Traditional supply chain management techniques will use the procurement process and subsequent pseudo-partnership arrangements to seek out better deals – commonly known as ‘sharpening the pencil’.

But, in an age of AI, regulatory demands, new styles of claims notification, customer experience and the technical design of motor vehicles, we should all be questioning whether traditional methods of collaboration between insurers and their suppliers is the best way of achieving the desired outcomes.

The power of data

Instead, it is the power of data analytics and the subsequent commitment to mutual transparency that will lead to the major gains of the future.

Insurers will achieve more, and a better return on their supply chain investment, while technology-led suppliers themselves will become more profitable.

A simple example is the new profit-modelling analytics we are building at E2E.

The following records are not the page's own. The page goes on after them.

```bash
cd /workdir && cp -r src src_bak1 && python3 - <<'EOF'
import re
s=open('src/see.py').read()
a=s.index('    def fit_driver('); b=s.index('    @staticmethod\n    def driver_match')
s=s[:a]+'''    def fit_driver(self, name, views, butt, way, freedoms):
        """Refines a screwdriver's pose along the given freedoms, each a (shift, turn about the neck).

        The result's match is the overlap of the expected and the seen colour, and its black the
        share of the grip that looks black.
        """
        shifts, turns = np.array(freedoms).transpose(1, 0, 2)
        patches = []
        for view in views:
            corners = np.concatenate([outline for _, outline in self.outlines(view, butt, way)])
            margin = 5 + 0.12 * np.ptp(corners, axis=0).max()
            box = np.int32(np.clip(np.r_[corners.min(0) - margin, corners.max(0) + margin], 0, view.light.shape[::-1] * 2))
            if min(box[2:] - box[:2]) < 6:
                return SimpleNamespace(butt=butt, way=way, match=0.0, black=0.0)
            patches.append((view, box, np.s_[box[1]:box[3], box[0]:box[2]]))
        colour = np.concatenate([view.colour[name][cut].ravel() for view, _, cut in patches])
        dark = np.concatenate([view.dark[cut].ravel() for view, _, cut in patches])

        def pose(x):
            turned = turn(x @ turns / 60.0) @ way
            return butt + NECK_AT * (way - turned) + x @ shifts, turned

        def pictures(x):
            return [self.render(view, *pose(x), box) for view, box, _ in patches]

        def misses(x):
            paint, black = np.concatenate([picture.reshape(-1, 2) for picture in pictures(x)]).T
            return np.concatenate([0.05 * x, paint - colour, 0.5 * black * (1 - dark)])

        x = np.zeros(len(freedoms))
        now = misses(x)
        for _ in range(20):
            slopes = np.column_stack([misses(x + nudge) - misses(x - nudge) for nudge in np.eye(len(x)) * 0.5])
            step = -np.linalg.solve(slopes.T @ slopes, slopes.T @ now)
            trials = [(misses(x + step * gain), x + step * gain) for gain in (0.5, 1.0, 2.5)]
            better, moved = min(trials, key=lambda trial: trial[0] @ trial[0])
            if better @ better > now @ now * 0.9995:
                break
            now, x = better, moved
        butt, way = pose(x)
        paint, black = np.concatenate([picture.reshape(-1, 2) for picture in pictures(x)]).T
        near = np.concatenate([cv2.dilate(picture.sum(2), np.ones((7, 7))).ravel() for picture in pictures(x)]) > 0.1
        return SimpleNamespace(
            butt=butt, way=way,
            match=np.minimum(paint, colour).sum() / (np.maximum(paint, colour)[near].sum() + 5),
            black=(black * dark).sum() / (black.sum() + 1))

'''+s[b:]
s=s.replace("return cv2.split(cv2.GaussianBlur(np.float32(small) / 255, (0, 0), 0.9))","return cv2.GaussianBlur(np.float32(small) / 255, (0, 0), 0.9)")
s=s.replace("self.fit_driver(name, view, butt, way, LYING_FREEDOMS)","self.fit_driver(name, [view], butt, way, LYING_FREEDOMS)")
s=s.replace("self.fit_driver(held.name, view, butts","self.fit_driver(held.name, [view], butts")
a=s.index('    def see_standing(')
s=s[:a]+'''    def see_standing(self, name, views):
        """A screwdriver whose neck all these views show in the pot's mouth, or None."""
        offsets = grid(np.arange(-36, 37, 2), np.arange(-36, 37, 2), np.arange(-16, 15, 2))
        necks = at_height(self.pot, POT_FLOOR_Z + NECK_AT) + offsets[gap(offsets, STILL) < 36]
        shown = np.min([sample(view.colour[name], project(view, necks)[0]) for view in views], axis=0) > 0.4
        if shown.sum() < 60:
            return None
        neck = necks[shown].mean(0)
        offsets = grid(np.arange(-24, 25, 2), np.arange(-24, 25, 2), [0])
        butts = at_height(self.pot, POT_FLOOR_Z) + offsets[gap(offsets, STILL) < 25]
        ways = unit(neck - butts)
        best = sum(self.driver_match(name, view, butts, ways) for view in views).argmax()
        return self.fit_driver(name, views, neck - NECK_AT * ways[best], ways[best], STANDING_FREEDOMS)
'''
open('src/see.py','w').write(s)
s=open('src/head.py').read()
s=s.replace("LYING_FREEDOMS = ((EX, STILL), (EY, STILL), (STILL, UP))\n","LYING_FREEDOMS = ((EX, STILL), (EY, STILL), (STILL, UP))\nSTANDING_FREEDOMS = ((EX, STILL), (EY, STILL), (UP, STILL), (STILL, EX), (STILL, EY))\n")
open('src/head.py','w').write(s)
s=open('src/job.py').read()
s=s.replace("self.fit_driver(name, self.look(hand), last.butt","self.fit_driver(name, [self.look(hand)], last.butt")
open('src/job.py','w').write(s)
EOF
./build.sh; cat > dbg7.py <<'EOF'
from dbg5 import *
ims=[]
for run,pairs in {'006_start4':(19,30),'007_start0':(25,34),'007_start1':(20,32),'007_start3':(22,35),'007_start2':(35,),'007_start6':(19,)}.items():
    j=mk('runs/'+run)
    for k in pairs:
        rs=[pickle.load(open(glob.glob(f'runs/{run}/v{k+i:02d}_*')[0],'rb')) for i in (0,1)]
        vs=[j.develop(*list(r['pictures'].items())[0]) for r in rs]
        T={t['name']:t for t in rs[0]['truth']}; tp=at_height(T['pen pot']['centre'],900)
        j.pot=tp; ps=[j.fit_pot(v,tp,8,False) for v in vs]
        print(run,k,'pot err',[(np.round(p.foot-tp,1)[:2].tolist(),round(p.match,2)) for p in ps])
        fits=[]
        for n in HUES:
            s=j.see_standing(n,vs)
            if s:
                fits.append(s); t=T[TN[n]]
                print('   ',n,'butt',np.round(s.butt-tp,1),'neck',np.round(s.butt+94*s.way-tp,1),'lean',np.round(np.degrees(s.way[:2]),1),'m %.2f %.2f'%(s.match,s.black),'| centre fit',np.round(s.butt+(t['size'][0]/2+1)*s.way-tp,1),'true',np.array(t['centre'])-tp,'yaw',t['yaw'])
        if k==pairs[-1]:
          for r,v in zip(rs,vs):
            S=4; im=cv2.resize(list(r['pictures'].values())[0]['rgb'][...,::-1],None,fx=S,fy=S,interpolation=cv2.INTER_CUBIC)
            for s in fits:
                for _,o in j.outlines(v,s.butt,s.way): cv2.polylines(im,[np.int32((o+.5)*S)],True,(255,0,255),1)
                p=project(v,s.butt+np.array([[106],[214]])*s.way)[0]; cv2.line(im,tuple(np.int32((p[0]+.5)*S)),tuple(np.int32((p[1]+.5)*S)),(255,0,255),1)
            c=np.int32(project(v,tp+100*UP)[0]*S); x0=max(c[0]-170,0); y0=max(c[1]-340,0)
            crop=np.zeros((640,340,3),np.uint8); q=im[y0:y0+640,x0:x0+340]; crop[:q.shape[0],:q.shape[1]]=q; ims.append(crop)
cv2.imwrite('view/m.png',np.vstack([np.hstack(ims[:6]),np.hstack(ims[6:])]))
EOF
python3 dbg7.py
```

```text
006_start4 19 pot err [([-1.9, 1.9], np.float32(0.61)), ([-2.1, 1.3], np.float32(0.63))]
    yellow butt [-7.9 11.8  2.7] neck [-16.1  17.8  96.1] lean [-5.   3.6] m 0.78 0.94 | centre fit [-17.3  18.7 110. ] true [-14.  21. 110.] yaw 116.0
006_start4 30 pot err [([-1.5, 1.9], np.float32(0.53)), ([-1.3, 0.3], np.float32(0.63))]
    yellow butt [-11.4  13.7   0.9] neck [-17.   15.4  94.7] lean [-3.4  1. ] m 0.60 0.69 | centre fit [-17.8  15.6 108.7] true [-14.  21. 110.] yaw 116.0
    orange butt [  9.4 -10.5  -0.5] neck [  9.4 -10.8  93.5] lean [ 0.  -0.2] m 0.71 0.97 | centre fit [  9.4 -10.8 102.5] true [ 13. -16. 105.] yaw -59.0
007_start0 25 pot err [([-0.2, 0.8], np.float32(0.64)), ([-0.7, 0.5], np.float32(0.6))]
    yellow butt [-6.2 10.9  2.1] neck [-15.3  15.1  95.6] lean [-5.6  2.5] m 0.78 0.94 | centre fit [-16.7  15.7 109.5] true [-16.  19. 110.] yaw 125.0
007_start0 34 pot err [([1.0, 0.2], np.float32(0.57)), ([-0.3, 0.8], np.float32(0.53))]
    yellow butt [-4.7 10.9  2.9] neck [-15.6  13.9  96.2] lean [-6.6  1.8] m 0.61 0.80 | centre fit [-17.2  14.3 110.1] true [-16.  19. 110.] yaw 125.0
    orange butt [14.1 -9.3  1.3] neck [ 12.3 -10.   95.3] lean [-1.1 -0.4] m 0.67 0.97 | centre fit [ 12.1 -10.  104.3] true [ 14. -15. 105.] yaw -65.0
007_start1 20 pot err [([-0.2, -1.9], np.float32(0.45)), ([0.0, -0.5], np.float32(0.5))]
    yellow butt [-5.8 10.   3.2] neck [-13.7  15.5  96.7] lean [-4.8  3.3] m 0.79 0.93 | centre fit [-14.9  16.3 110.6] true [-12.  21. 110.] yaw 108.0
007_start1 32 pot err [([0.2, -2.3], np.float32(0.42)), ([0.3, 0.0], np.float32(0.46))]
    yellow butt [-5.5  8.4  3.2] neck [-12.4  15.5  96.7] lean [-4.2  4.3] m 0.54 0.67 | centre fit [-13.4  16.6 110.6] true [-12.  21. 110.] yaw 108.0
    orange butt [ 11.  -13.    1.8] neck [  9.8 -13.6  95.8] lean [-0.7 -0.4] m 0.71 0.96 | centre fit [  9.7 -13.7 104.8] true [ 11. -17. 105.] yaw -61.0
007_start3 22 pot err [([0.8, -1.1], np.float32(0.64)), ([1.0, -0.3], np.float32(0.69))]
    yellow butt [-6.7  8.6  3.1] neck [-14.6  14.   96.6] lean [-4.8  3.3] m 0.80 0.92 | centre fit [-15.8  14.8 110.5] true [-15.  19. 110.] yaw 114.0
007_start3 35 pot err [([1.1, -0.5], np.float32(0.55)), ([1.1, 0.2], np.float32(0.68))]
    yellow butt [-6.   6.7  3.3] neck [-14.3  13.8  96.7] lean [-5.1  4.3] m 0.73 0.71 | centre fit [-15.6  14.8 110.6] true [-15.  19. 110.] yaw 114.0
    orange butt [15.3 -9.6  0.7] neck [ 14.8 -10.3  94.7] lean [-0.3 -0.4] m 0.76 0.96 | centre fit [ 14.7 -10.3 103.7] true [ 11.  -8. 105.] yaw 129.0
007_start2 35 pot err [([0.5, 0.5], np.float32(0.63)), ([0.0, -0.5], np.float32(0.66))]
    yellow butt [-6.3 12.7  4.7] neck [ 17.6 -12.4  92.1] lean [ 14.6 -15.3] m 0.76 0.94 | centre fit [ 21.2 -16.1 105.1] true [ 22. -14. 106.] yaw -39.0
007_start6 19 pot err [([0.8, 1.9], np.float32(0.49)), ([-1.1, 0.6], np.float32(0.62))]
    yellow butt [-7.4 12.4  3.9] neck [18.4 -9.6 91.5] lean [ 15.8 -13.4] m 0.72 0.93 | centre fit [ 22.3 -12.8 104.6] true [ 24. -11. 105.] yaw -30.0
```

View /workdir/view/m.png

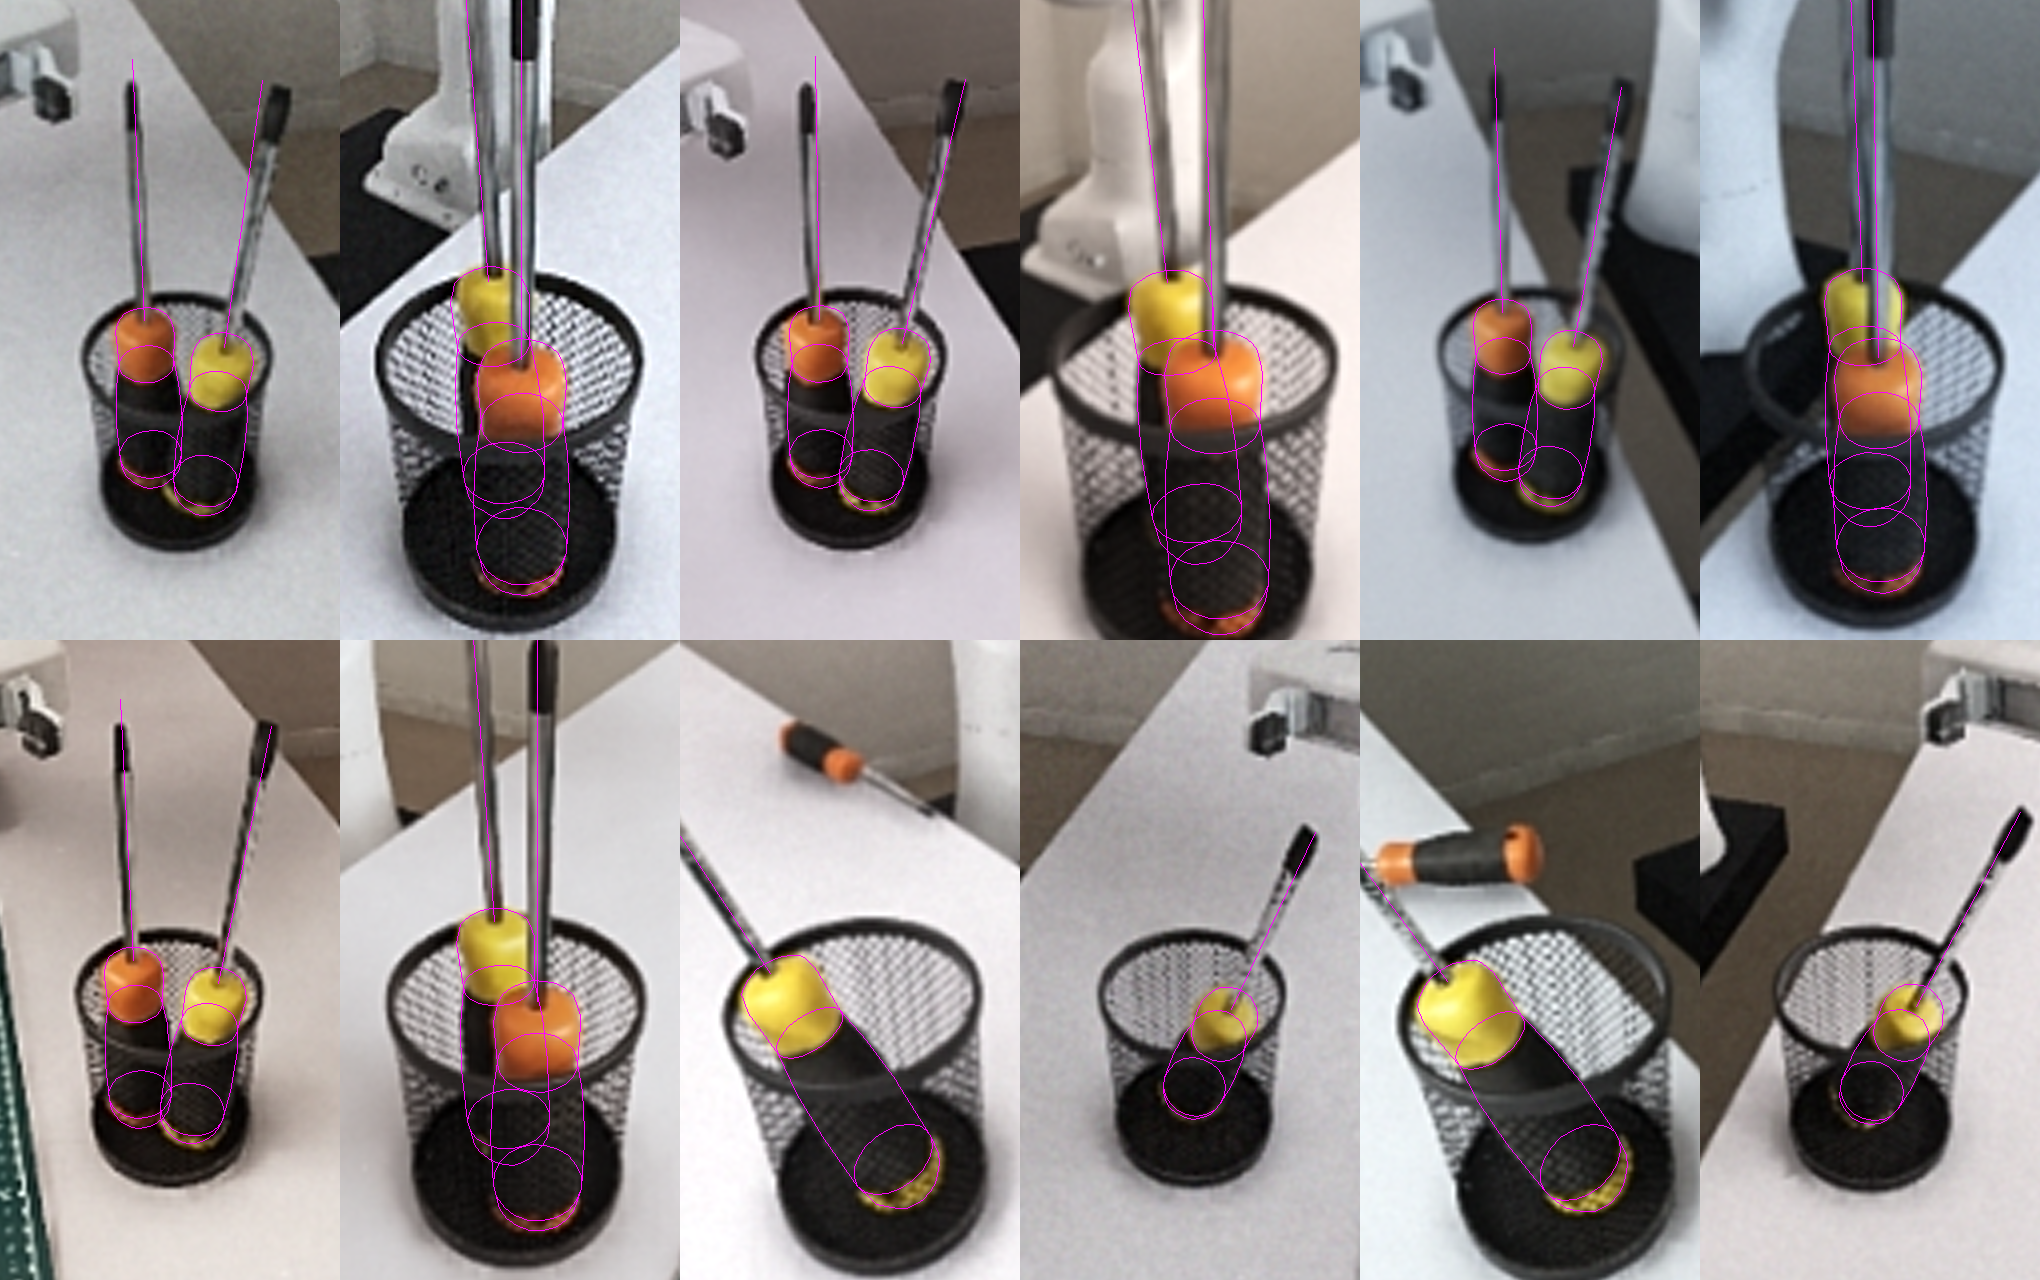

Using this gives us new insights into how our national network of members can improve their own performance and these improvements can be used to arrange better terms for our clients.

Of course, this requires that we be prepared to share any in-house gains with our clients and, as the saying goes, the ‘proof of the pudding is in the eating’.

But that is only the start.

The next level of analytics will enable us not only to understand more and more about current performance, but also to confidently predict elements of the future. For example, we are looking very closely at future trends in pre accident values, second hand car proceeds, auction proceeds, total loss categorisations and repair costs and how these all interrelate.

We are also hoping that soon we will also be able to feed this information into underwriters who will be able to use our insights to aid their pricing decisions.

Joint development planning

Perhaps the final element of this ever-evolving picture is the transparency and information-sharing propensities of insurers and their appointed claims management agents.

As suppliers, we can only ever know half of the full picture. The balance lies in the hands of clients and prospects who, we are sure, want us to deliver the maximum benefits.

That demands a level of collaboration that is rare and, in truth, difficult to achieve. For insurers to share sensitive commercial information runs contrary to their inbuilt risk aversion but, paradoxically, it is that aversion which actually increases risk.

Claims departments caught out by recent bouts of claims super-inflation need to access every source of credible information available to them and the forward-looking companies in our sector can play a valuable role in building that jigsaw.

The ’digital age’ has been a fact of life for decades and yet the willingness and ability of insurers and suppliers to fully leverage the opportunities available to all the parties involved is slow and ponderous. The steam train has barely left the station.

Change is upon us and we should all be more adept and collaborative in joint working methods between carriers and suppliers.